University of Applied Sciences

Minsk Theological Academy (Минская духовная академия имени святителя Кирилла Туровского, Мінская духоўная акадэмія імя свяціцеля Кірылы Тураўскага) is a university of Applied Sciences of the Belarusian Exarchate of the Russian Orthodox Church. It was named after Saint Kirill of Turov. Geographically located within the Church of the Assumption in Žyrovičy (also Zhyrovichy), Slonim District, Grodno Voblast.

The Academy is a private educational institution. Its training programs comply with the standards and regulations set by the Education Committee of the Holy Synod of the Russian Orthodox Church. The standard duration of study at the Academy is three years.
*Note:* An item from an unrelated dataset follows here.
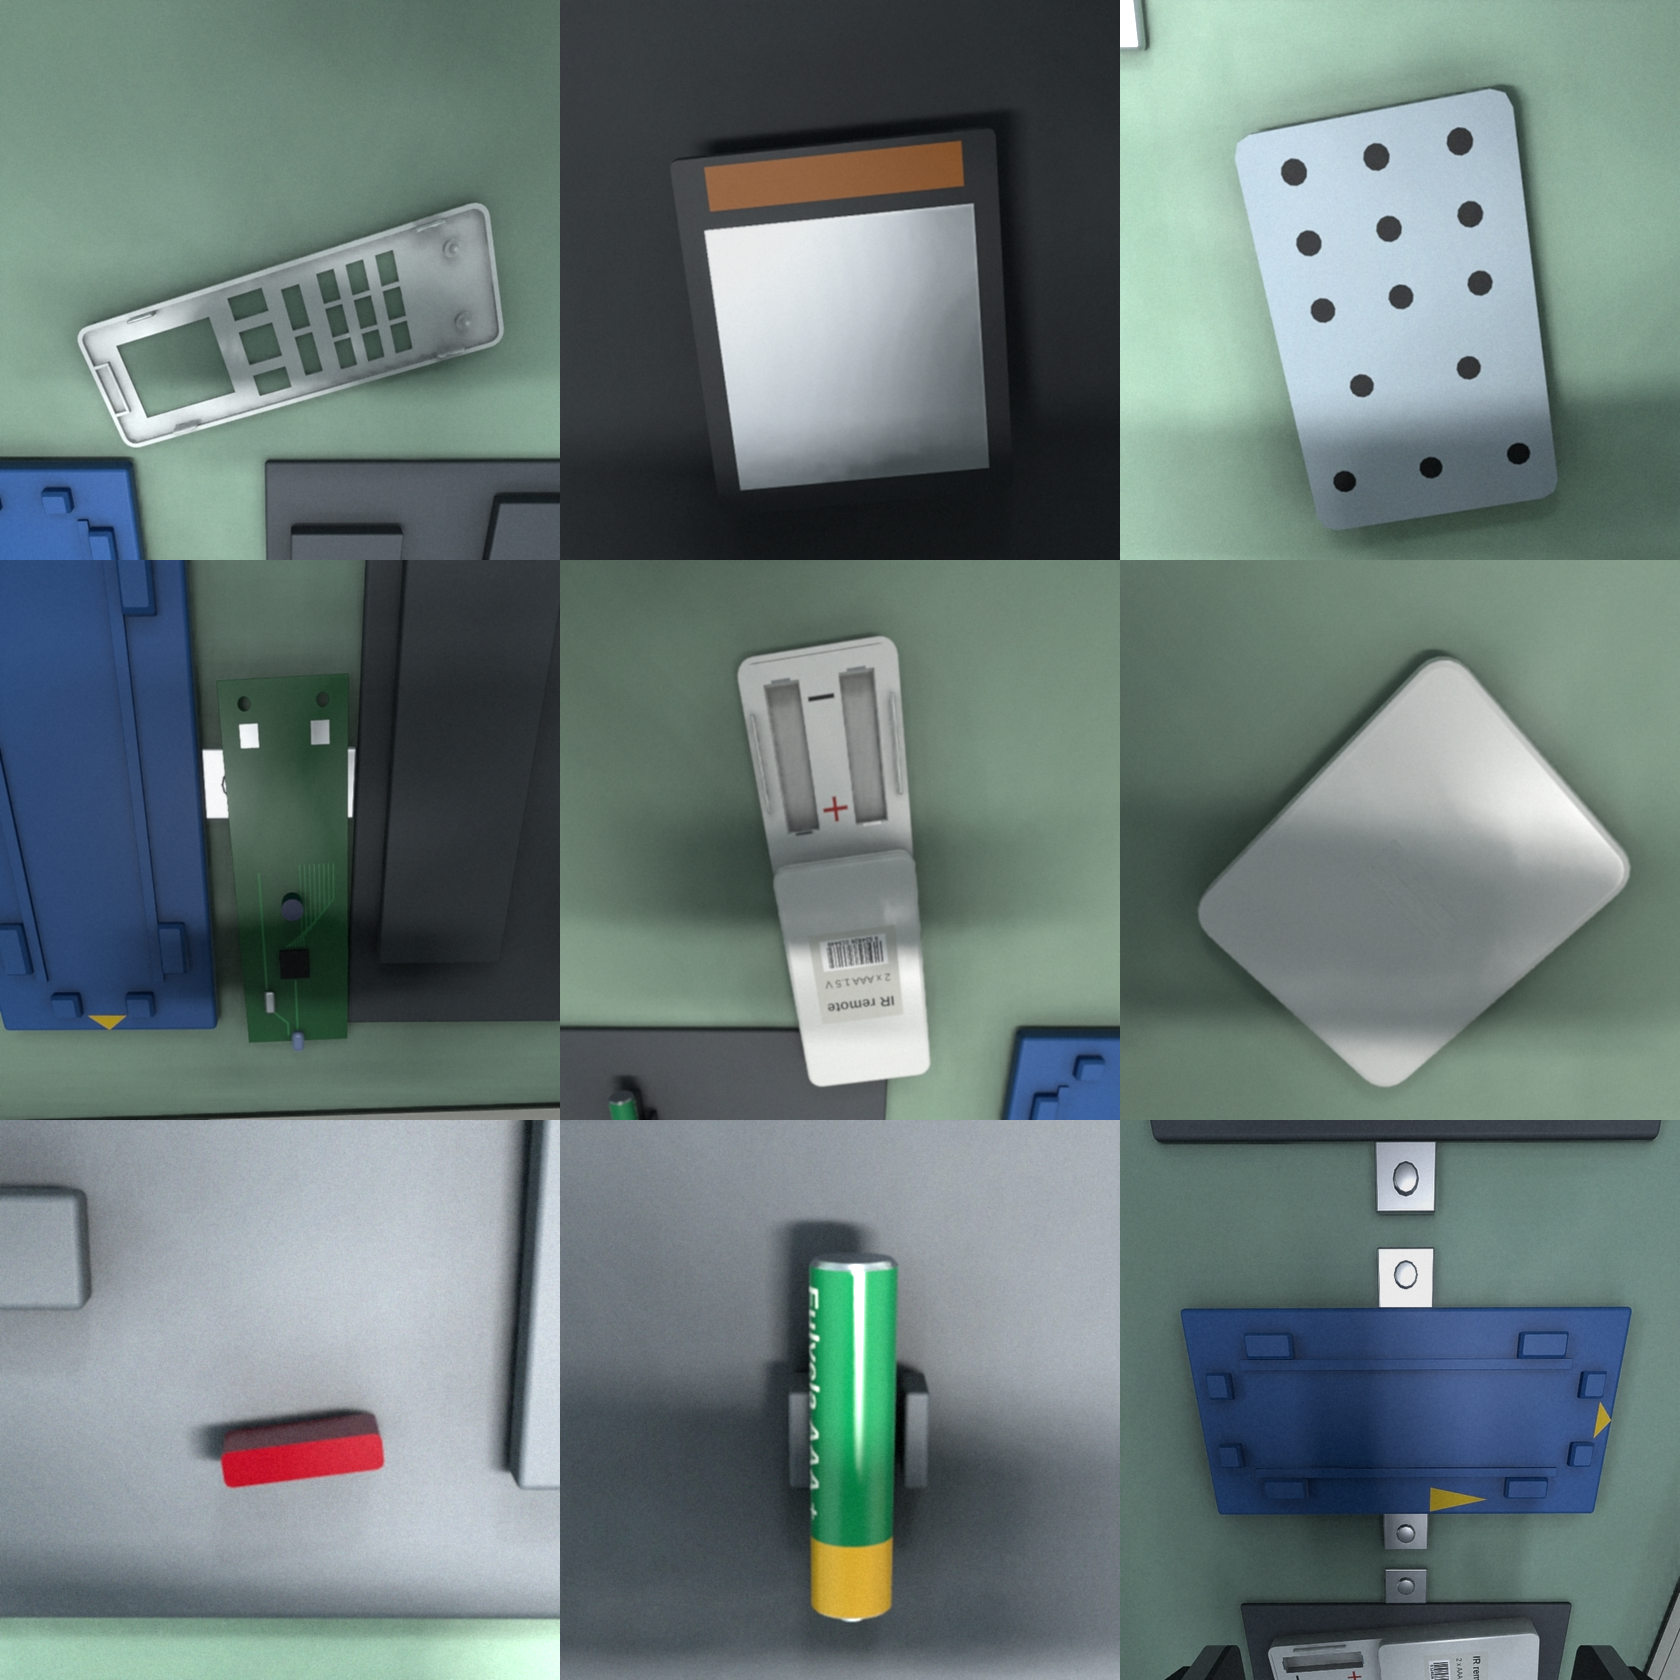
In the future, there are plans to relocate the Academy to Minsk.

==History==
In 1996, the Holy Synod of the Russian Orthodox Church, having heard the report of Metropolitan of Minsk and Slutsk, Patriarchal Exarch of all Belarus Philaret (Vakhromeyev), on the meeting of the Synod of the Belarusian Exarchate of 3 February 1996 (№ 34), "blessed the start of the Minsk Theological Academy". The first issue of the Minsk Theological Academy took place in September 1999.

From 1996 to 2015, the Academy was based in Zhyrovichy Monastery.